Enlightenment and safeguarding personal rights

Enlightenment and safeguarding personal rights

Insignia of secular jurisdiction: Justitia and piles of files. © Volker Hartmann

A processing of abuse only by lawyers is insufficient, says the historian Thomas Grobbolting. Historians should also be involved in the work to systematically reappraise the past.

The Hamburg historian Thomas Grobbolting considers an abuse reappraisal in the Catholic Church only by lawyers to be insufficient. "This is a limited view of things, which contributes only a small part to the effort to reappraise," the historian told the "Kolner Stadt-Anzeiger" (Wednesday).

On Friday, Cologne Cardinal Rainer Maria Woelki had stopped the cooperation with a Munich law firm because its study on possible misconduct of diocesan officials in dealing with abuse cases was allegedly methodologically flawed. In addition, Woelki commissioned a new partnership with the investigation.

Historians participate

For the diocese of Munster, Grobbolting is leading his own research project on how the diocese's leadership deals with cases of sexualized violence. "The core business of the historian is to reappraise the past. There we have a completely different expertise than lawyers, who focus on the question of the legality or illegality of human behavior," says the historian.
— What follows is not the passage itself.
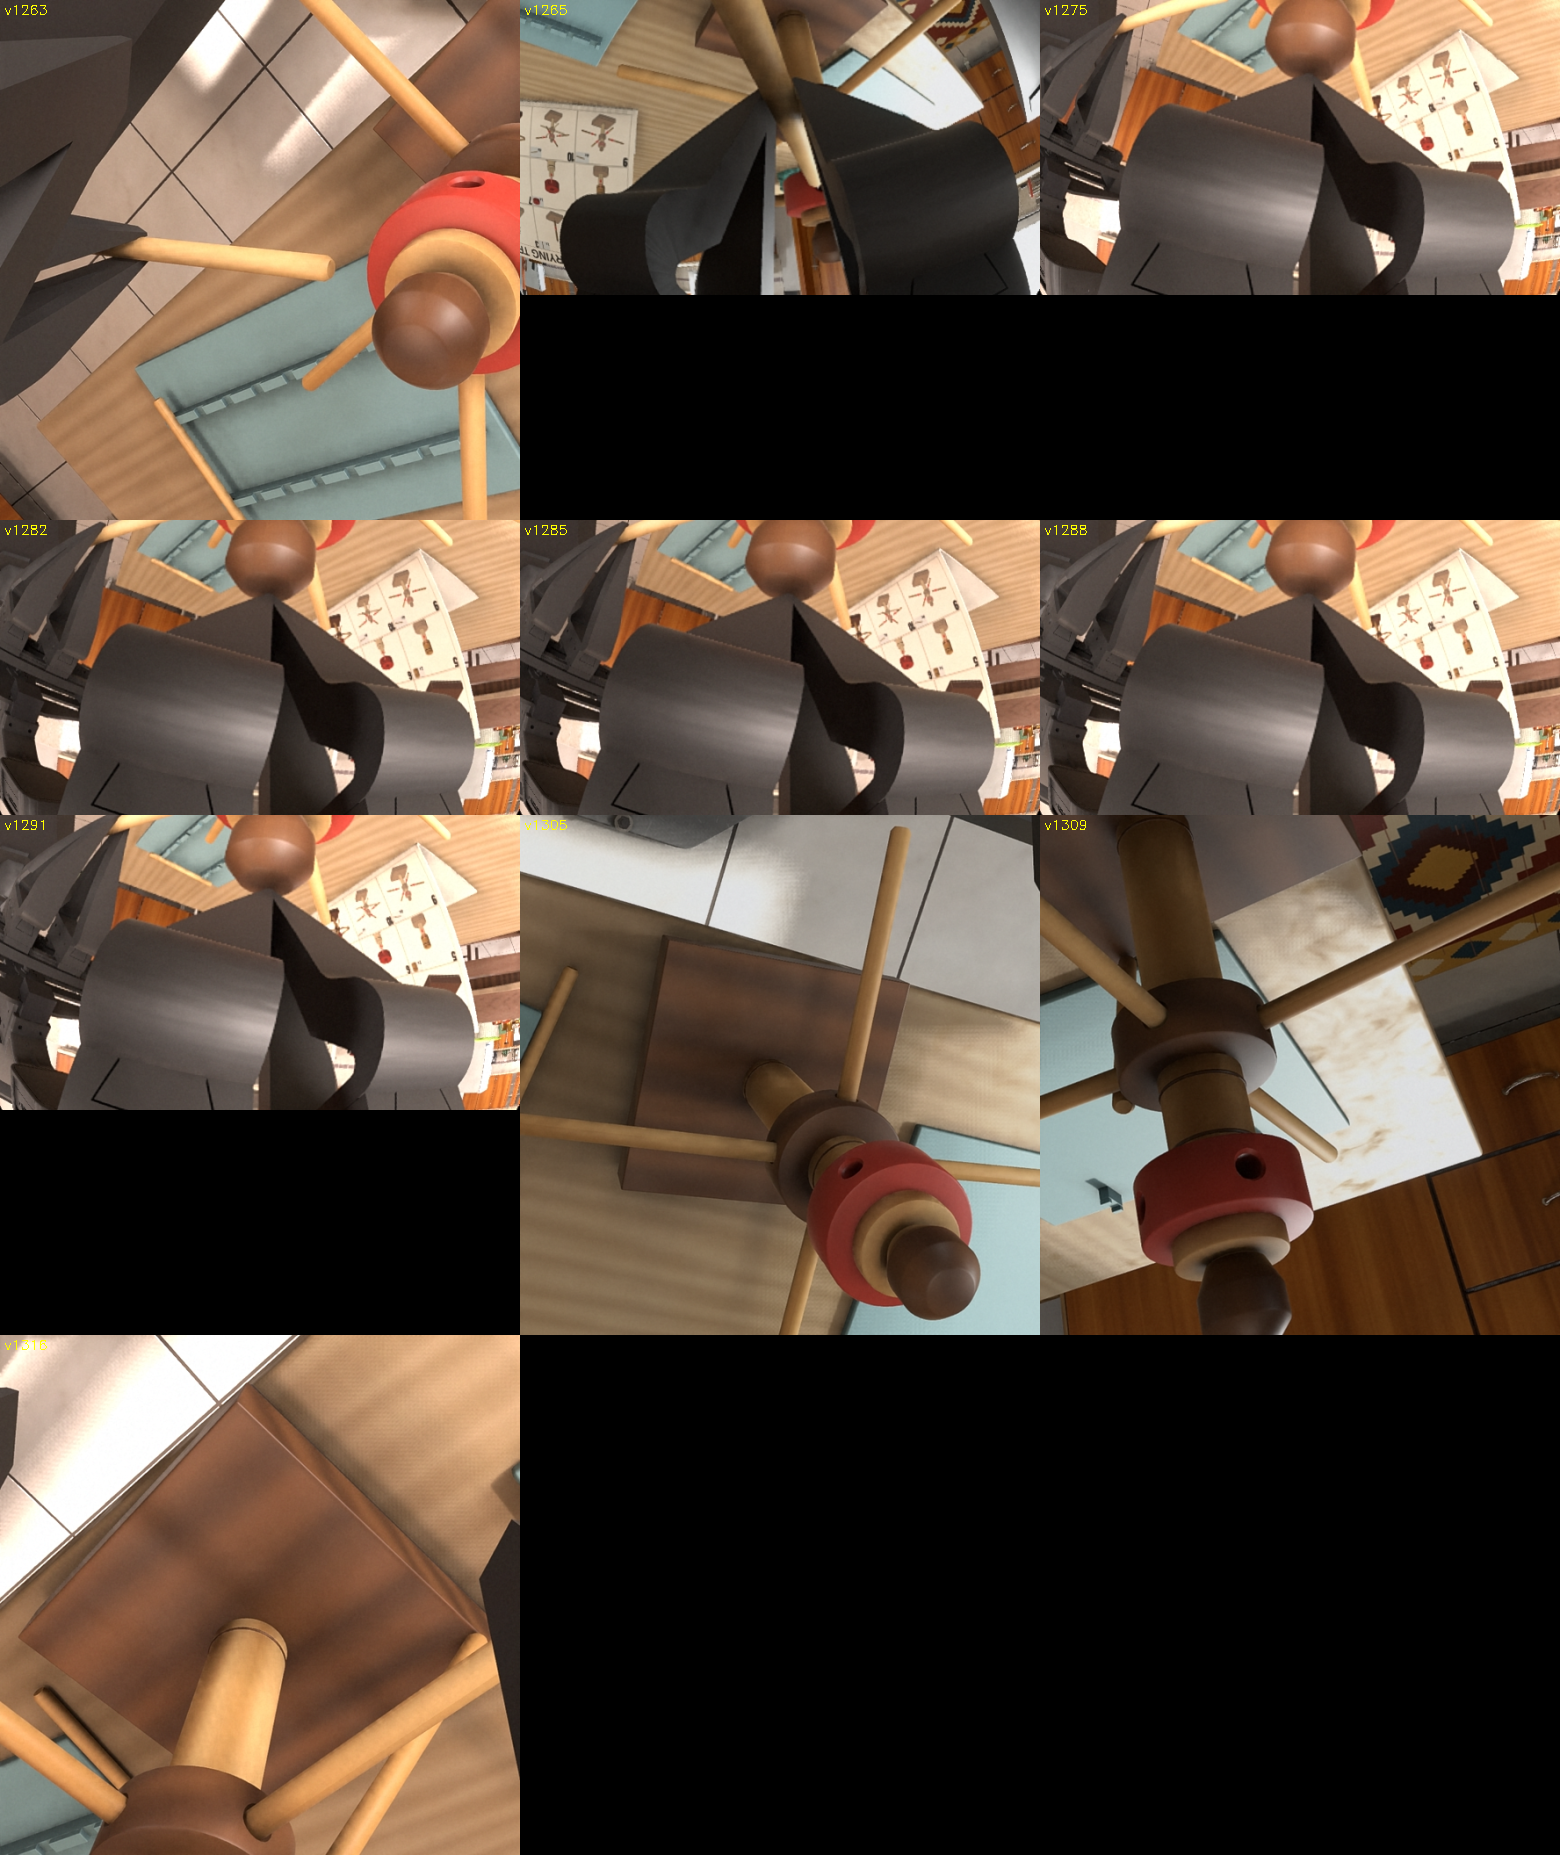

The two-and-a-half-year project at Grobbolting's former place of work at the University of Munster is being financed by the diocese of Munster to the tune of 1.3 million euros, according to him. A core team of four historians and an ethnologist are working on it.

Established standards

On the controversial question of statements about those still living in positions of responsibility, Grobbolting referred to "long-established standards," such as those in the Stasi Records Act. Here, too, it was a matter of a double interest: to satisfy the interest in clarification and, at the same time, to protect the personal rights of the persons concerned.

The historian announced that he would clearly identify responsibilities of "relative persons of contemporary history" such as bishops, vicars general or chiefs of staff in his opinion, if necessary linked with their own arrivals.

Possible reasons?

His investigations revealed the first characteristics of the diocesan leadership's actions, Grobbolting said. The "episcopal care" had "for a long time always been directed first at the offender". "This is a matter of preserving the priestly existence of the confrere."Behind this is the idea of the special value of the ordained priest.

"This status of the individual," he said, is what the Church needs to "maintain because at the same time the sacrality of the system hangs on it"; this has been "for a long time the thinking of the diocesan leadership". Grobbolting said: "And I strongly suspect that what we have found for Munster will not have been different in Cologne."